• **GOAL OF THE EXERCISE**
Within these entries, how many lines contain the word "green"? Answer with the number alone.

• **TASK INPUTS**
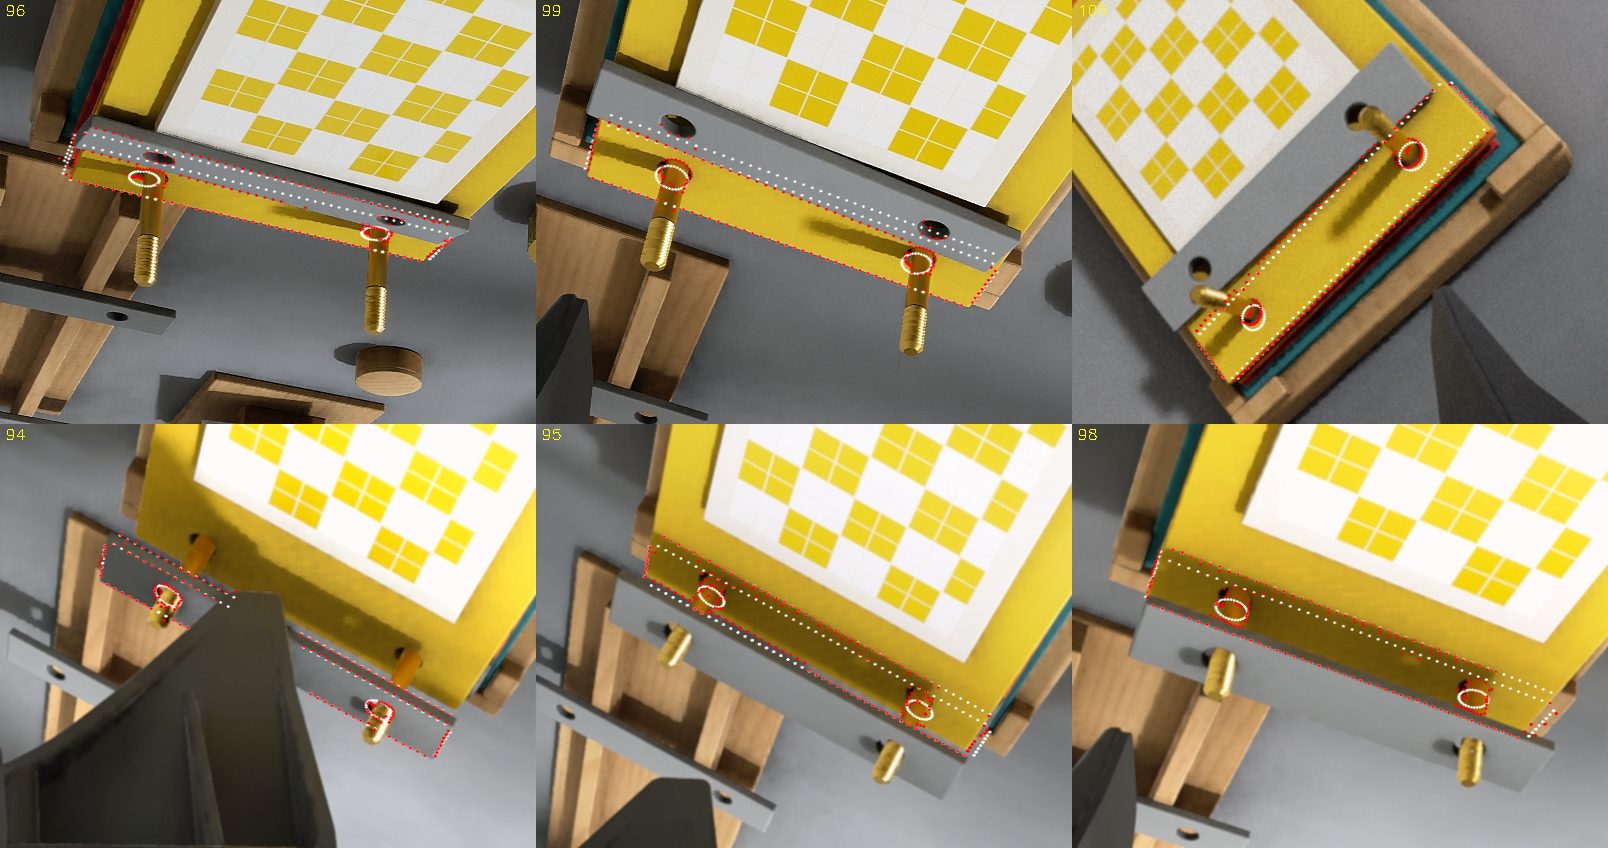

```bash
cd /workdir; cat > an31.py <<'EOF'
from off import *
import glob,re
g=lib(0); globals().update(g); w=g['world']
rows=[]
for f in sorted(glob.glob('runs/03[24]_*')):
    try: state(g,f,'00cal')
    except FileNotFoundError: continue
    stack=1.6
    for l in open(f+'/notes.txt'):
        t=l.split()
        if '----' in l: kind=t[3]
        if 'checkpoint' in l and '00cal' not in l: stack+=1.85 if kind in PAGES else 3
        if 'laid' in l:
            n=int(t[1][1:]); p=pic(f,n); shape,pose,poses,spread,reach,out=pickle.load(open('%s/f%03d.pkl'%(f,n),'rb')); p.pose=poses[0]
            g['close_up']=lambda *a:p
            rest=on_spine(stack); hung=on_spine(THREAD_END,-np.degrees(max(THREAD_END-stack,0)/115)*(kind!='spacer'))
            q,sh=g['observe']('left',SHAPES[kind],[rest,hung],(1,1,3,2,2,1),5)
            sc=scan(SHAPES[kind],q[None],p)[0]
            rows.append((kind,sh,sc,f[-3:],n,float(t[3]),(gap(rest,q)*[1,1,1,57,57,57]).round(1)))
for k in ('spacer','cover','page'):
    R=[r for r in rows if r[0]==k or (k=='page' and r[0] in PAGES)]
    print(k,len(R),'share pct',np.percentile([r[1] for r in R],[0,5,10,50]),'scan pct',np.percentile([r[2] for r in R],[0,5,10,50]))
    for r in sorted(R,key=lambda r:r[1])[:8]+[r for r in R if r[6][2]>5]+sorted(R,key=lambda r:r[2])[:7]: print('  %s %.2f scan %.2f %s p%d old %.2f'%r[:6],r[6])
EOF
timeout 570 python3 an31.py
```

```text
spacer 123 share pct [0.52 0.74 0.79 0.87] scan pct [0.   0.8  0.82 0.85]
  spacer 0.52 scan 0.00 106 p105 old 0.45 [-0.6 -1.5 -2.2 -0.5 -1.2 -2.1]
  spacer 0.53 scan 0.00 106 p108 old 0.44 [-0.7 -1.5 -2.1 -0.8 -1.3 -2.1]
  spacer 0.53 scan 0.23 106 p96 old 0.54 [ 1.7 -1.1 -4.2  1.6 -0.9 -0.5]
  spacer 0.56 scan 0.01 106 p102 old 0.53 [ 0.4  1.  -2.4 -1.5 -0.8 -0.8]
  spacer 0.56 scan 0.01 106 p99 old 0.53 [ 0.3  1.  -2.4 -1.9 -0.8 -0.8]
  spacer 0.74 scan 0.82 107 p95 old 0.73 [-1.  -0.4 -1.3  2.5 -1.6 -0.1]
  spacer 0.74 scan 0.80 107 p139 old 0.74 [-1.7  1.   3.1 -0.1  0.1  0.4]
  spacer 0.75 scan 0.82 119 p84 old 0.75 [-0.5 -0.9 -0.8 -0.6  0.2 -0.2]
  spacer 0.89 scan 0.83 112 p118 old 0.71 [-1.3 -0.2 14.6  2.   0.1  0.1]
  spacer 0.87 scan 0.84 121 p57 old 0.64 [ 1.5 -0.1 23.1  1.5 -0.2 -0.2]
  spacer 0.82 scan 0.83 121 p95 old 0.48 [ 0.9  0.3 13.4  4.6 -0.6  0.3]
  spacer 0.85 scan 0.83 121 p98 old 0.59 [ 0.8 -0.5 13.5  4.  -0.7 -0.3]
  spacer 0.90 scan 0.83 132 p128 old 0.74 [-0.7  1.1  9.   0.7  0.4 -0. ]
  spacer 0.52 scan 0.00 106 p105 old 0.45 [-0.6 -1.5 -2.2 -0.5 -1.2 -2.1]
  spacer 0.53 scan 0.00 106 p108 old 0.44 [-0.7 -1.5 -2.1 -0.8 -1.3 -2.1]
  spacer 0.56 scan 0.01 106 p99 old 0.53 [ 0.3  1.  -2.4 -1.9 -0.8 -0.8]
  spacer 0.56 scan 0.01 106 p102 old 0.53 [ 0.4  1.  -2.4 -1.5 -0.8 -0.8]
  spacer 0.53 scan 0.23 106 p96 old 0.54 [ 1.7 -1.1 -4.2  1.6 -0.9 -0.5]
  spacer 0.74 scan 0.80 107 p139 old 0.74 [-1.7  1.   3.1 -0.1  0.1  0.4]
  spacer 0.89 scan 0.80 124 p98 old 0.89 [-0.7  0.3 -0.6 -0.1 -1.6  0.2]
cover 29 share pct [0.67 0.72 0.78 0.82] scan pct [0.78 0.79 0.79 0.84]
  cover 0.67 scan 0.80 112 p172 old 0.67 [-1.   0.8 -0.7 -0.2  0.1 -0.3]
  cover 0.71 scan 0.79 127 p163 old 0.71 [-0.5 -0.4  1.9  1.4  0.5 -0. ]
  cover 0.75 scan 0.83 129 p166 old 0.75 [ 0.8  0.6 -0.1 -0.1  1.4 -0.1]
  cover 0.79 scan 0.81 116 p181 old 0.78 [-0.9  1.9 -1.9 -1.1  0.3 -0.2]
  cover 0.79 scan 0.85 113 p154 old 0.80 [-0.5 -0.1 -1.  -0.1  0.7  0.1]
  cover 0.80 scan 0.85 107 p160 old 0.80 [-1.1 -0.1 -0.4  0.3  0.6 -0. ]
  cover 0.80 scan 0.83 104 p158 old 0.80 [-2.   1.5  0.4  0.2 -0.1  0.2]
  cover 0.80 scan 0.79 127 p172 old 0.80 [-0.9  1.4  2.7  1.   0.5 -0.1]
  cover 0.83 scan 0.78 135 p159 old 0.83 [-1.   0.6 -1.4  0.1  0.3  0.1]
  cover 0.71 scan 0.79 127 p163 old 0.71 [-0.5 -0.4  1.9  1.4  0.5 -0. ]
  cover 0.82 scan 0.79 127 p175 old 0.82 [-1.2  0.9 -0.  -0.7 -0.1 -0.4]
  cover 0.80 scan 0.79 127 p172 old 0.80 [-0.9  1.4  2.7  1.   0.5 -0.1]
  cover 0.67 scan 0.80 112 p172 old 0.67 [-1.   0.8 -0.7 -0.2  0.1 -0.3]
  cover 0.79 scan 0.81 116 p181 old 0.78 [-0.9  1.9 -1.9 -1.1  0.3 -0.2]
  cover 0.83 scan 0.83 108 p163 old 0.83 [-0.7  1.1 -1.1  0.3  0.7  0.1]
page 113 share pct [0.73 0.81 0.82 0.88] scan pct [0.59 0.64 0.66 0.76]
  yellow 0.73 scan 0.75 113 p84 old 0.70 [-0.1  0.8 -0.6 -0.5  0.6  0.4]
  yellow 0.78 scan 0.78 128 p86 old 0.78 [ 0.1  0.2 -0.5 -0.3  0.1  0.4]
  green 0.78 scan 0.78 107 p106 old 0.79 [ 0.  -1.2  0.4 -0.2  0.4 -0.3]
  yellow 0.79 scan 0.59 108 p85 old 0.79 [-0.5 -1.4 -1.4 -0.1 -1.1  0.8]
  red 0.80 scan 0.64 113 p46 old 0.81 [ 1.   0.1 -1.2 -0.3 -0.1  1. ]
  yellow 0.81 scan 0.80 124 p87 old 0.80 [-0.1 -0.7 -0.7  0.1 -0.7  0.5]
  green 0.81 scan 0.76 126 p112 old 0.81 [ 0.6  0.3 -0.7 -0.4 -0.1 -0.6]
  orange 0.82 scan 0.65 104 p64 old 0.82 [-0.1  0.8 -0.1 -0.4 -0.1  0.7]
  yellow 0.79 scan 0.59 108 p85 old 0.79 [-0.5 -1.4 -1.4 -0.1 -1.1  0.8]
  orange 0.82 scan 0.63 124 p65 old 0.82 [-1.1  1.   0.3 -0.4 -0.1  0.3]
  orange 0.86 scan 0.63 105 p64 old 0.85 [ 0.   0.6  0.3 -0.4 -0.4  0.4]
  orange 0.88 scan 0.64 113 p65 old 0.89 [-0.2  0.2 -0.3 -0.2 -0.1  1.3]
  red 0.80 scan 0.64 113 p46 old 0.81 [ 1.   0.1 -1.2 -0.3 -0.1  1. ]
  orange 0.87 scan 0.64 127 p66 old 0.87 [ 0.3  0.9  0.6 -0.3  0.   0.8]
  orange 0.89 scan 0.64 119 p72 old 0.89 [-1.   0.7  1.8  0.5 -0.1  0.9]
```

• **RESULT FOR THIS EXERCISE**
2